The single well produced around 100,000 barrels a day. The population of Beaumont mushroomed from 8,000 to 60,000 within a year. By 1902 285 wells were operating on Spindletop Hill and over 600 oil companies had been chartered. Lucas, a minority partner, did not share in the bonanza of wealth produced by the well.  He was forced out of the company leaving it in the hands of the Eastern investors by the end of the year.

Higgins for his part sued Lucas and his former partners claiming that he still held the valid lease on the mineral rights of the well.  The complicated case dragged out in the courts but in 1903 Higgins was essentially paid off with $3 million to go away.  He went on to found other oil companies, usually quarreling with his partners and leaving before the wells could produce much revenue. 

The Oil Boom came at an auspicious moment.  It assured what seemed like unlimited supplies of cheap oil just as the infant automobile industry was about to take off.  Heretofore scores of small companies had been founded the most successful of which hand built a dozen or so cars a year for sale to the rich in search of new toys and ways to display their wealth.  But the matter of how automobiles would be powered was far from settled.  Several companies were producing battery powered electric cars and steam still looked like a viable option.  The prospect of cheap gasoline tipped the scales to internal combustion engines.

In 1903 the Curved Dash Olds became the first successfully mass marketed car.  Soon several companies with familiar names were turning out luxury cars—Cadillac, Packard, and Buick among them.  Henry Ford entered the market with his inexpensive assembly line produced Model T in 1908 which put motoring within the reach of the middle class and within a few years even blue collar workers.  By 1920 millions of vehicles were on the road, city streets were being paved, and a haphazard web of interconnecting highways was being developed.  America was on wheels and powered by gasoline.

Just 18 months after the Lucas strike, Spindletop Hill was a forest of derricks operated by dozens of wildcatters and speculative companies.  Within five years almost all would be absorbed into powerful new petroleum companies competing with Standard Oil.

All the wealth produced by this boom was not destined to stay in the hands of small time operators like Higgins and Lucas and the others that followed them to Spindletop and to a succession of oil boom towns from Tampico in Mexico to the Texas interior and Oklahoma up to Wyoming and out in California.  Sometimes led by an astute oil man but more frequently by bankers and Wall Street investors the small firms were gobbled up and linked to refineries and distribution systems.  Out of Spindletop and surrounding oil fields Gulf Oil and Texaco were formed and were soon competing with Standard Oil and after the Federal break-up its still powerful regional descendants.  In post-World War I America branded gas stations became a national fixture.

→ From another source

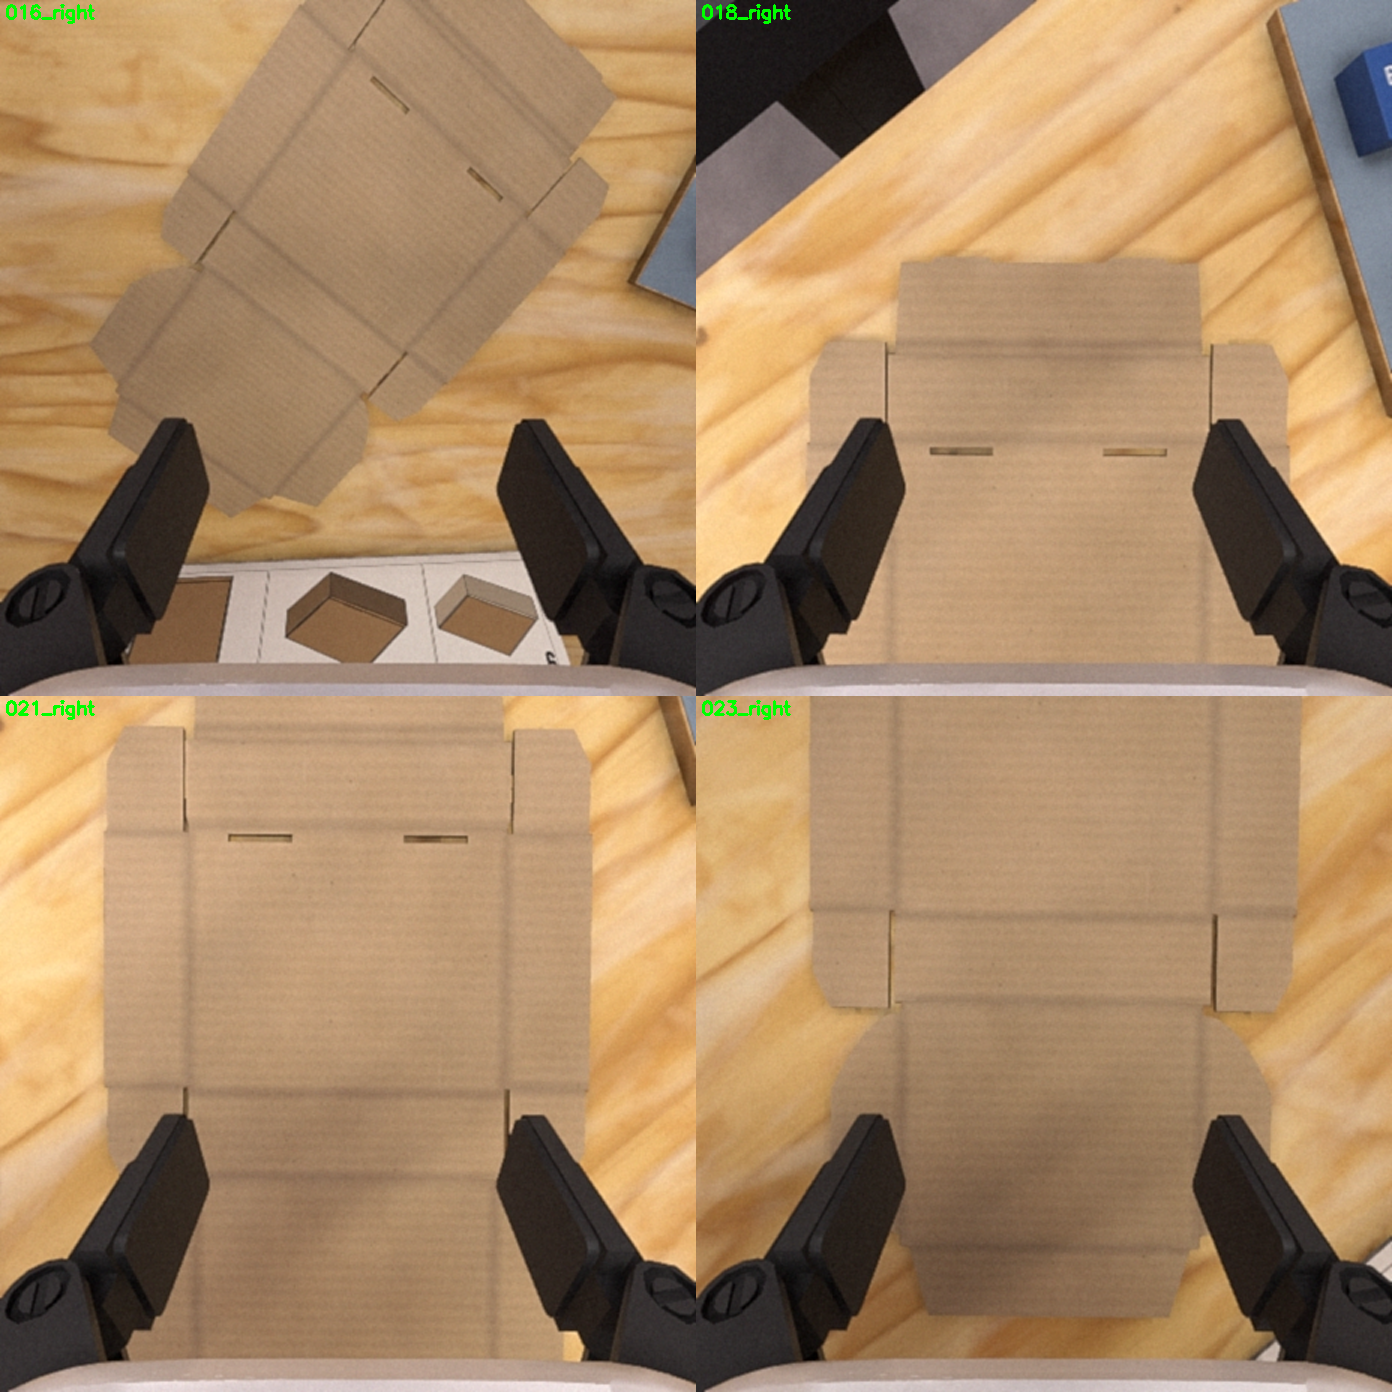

MGM's Boom Town starring Clark Gable, Spencer Tracy, Clauette Colbert, Heddy Lamarr, and Frank Morgan was just one of the films inspired by Spindle Top.

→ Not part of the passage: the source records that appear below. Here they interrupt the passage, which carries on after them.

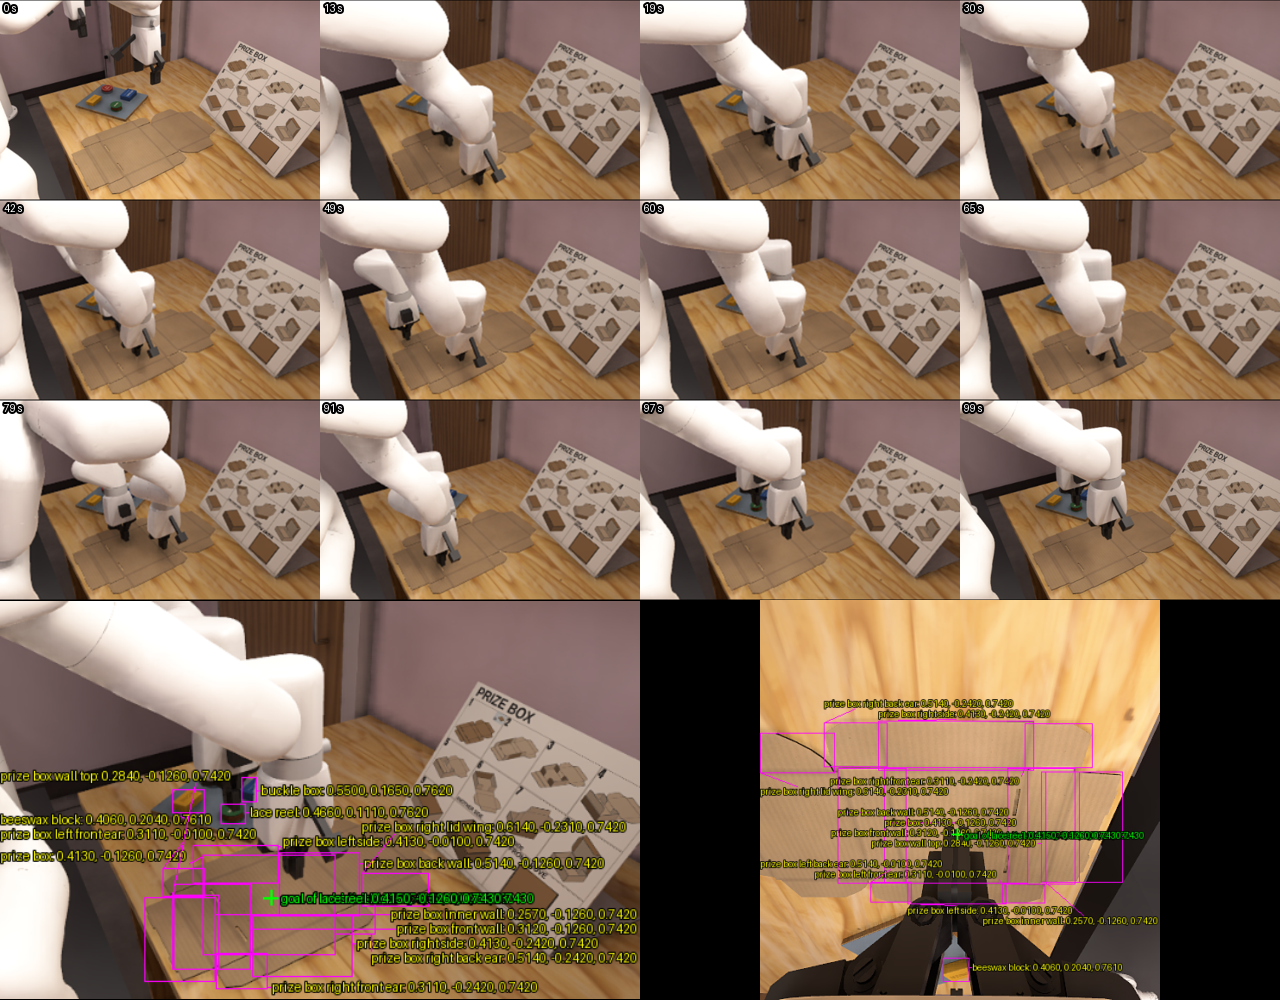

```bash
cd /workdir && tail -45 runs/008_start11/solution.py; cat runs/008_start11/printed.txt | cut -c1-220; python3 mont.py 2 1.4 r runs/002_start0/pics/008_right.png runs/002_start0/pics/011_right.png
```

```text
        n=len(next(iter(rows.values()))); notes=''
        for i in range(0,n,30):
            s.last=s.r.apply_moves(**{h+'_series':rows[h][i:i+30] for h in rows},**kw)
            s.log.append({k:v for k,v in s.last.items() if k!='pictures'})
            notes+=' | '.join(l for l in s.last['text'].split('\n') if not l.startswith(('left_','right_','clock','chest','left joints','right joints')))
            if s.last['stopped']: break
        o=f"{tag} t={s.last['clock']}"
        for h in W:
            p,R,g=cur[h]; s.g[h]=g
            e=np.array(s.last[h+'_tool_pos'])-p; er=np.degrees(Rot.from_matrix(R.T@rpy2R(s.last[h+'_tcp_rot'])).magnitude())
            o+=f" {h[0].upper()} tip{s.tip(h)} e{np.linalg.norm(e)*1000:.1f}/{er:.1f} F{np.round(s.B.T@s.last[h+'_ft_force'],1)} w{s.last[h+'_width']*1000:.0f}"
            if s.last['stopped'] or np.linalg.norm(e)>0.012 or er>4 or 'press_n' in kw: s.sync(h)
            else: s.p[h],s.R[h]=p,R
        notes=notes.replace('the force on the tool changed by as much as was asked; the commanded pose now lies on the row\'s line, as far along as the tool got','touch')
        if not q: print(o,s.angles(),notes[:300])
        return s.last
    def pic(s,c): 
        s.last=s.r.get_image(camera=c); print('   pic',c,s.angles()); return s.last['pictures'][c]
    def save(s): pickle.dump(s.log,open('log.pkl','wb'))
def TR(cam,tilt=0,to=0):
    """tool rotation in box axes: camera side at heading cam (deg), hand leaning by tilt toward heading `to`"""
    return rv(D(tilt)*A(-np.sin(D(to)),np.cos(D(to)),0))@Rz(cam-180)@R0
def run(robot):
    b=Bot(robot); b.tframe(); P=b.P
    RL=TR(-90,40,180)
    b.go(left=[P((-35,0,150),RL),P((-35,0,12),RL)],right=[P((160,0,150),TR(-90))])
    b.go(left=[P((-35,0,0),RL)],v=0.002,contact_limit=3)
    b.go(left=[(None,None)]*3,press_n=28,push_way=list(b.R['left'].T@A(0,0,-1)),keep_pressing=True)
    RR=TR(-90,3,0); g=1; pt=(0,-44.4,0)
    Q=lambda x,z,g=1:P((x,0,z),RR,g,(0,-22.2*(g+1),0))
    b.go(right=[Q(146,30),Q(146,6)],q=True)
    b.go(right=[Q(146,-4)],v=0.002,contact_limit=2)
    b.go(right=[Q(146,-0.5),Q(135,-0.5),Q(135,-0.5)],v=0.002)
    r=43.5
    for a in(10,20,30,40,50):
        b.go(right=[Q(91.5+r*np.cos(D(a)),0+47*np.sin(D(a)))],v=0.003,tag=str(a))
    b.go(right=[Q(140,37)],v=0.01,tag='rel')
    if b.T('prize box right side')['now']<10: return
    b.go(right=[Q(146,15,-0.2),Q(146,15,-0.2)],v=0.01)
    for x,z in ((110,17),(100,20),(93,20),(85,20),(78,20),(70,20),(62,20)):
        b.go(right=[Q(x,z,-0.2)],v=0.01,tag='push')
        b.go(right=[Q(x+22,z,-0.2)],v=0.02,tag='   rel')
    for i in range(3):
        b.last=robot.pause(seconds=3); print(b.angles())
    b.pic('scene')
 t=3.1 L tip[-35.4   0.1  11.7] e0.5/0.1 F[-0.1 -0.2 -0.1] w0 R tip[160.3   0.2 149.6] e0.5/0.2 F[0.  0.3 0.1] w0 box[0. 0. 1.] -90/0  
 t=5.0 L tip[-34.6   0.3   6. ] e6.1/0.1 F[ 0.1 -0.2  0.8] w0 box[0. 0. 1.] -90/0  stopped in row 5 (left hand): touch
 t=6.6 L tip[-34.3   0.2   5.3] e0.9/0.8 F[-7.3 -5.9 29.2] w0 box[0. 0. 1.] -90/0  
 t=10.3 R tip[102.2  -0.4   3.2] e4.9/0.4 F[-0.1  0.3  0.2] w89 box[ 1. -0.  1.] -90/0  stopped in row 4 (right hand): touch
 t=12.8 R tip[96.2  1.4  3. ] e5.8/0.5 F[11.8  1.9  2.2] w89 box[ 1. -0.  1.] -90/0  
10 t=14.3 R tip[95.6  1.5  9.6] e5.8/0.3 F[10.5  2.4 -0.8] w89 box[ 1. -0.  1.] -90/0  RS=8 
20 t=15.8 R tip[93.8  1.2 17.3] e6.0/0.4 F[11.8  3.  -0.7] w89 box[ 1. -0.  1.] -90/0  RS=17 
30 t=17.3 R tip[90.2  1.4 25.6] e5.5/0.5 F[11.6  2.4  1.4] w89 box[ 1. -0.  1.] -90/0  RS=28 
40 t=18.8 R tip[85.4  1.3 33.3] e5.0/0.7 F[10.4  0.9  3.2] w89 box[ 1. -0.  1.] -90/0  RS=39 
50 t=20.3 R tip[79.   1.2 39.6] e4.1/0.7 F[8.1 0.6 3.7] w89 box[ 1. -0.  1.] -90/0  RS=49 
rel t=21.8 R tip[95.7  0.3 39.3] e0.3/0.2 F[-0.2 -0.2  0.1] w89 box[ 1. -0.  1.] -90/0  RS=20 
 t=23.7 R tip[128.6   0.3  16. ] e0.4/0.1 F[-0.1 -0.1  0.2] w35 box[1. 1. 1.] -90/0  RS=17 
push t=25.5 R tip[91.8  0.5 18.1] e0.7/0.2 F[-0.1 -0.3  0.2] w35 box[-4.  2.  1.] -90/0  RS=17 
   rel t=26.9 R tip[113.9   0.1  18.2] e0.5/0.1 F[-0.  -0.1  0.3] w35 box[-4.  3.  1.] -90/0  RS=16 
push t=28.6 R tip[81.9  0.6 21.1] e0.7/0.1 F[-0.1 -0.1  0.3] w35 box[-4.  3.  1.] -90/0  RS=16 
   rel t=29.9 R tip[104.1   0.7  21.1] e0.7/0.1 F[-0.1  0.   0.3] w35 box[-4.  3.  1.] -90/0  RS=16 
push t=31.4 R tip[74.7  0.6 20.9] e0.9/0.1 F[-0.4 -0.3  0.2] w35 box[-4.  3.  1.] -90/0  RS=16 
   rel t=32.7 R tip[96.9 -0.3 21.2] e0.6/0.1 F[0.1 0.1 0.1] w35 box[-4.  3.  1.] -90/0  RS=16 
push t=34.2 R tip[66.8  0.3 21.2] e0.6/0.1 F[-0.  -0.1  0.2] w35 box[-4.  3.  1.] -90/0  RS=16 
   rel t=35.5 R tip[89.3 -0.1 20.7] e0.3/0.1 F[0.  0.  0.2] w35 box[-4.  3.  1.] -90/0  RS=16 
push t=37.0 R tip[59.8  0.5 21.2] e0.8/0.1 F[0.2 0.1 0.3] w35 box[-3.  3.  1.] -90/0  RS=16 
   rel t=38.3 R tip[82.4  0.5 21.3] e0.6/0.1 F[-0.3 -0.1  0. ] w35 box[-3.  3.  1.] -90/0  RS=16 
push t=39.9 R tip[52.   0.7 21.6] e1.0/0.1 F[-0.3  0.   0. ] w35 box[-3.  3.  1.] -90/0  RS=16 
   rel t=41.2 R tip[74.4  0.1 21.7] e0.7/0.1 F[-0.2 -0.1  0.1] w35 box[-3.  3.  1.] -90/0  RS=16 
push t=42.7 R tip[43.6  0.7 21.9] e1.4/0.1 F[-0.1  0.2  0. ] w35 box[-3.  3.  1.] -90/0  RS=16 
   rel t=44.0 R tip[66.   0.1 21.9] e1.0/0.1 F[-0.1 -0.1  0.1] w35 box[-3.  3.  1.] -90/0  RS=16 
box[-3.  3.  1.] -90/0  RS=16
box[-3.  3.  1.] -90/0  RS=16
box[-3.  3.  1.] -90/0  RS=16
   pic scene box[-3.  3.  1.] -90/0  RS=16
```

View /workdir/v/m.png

The story of Spindletop also influenced pop culture.  The 1940 MGM classic Boom Town starring Clark Gable, Spencer Tracy, Claudette Colbert, Heddy Lamarr, and Frank Morgan was largely inspired by Higgins and Lucas.  Edna Ferbers novel Giant and the 1956 Warner Bros. epic movie starring Rock Hudson, Elizabeth Taylor, and James Dean partially modeled the bitter and jealous character Jeff Rinks on Higgins.  More recently the Academy Award winning 2008 film There Will Be Blood based on Upton Sinclairs muckraking novel Oil! starring Daniel Day Lewis also drew inspiration Spindletop.

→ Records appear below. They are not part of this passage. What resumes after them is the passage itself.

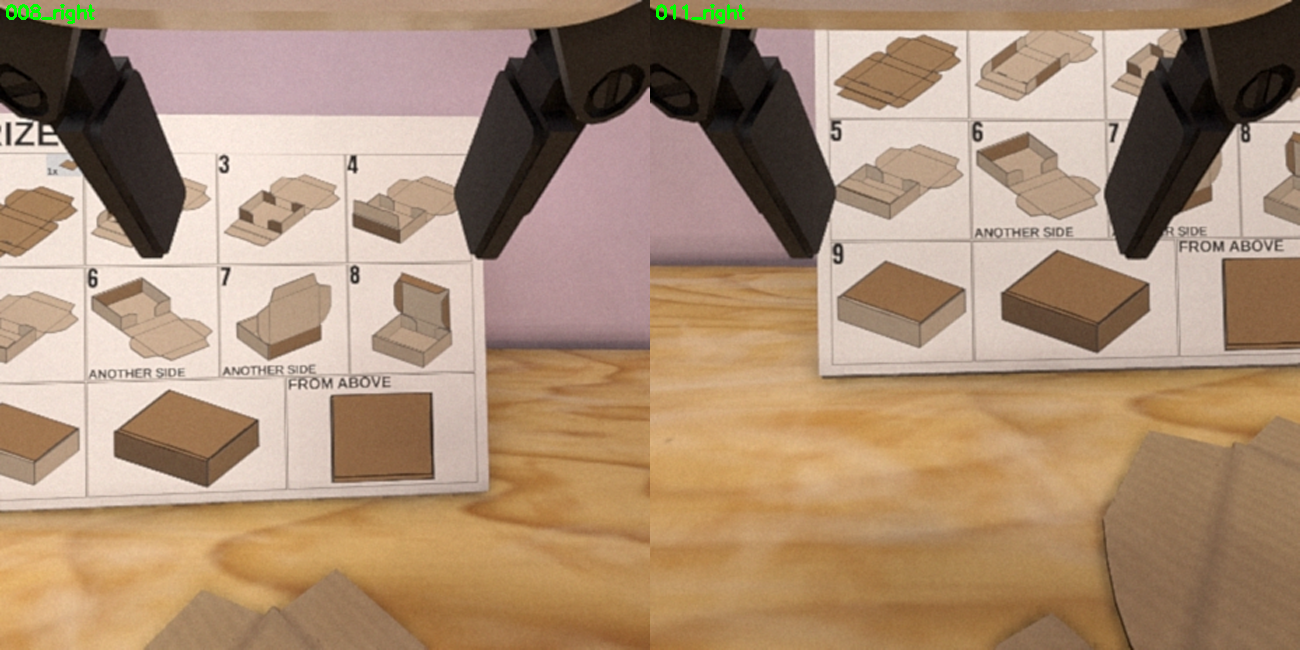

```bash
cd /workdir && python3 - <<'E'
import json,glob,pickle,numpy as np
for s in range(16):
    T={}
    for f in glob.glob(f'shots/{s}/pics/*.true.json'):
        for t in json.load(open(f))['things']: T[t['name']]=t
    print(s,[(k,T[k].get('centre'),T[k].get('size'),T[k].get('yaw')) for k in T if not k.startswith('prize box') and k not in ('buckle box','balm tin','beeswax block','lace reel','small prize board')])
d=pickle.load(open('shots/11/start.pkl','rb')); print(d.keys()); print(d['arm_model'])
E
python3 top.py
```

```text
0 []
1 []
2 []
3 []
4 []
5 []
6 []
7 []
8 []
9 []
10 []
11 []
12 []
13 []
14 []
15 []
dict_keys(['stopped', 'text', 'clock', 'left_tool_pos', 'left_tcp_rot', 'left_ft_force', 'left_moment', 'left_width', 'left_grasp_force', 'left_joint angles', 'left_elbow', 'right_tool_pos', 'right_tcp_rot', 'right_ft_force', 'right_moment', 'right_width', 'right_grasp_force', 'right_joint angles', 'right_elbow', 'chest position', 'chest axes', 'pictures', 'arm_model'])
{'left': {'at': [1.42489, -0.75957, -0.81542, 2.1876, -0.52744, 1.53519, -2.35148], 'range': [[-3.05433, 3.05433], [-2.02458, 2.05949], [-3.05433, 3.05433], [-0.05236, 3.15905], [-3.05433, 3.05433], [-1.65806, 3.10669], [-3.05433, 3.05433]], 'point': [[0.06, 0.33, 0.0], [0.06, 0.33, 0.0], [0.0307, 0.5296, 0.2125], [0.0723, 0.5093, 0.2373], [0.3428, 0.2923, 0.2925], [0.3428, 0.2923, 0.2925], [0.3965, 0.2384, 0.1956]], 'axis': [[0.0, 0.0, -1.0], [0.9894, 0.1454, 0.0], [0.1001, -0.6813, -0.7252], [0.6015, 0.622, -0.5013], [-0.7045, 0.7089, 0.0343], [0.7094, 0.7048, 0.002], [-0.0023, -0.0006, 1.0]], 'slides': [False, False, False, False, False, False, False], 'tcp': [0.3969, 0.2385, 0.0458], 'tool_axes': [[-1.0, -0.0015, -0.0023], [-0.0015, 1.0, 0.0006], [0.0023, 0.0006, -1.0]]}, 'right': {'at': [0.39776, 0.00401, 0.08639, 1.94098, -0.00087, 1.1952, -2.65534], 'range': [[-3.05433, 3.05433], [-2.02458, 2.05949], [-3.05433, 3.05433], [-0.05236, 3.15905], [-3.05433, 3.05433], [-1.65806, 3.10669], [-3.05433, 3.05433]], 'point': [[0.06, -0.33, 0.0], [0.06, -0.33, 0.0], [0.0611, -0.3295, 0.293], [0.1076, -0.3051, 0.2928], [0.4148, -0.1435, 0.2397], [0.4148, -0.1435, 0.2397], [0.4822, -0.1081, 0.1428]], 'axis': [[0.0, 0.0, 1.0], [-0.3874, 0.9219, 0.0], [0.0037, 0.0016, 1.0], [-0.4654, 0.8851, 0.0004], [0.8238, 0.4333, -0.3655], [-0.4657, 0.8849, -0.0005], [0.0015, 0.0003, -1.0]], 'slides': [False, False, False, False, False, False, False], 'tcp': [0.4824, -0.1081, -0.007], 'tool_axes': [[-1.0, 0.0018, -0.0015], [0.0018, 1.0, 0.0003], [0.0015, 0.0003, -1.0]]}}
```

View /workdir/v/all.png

A model of the original derrick and a Lone Star topped obelisk monument to Lucas are the central attractions of the Spindletop Gladys City Boomtown Museum in Beaumont.

The Lucas Gusher Monument is a nearly 60 foot tall obelisk topped by a Texas Lone Star was erected at the site of the original well head in 1941.  In 1977 it was moved to the Spindletop Gladys City Boomtown Museum in Beaumont near a reproduction of the original oil derrick.  Today a flagpole marks the original well.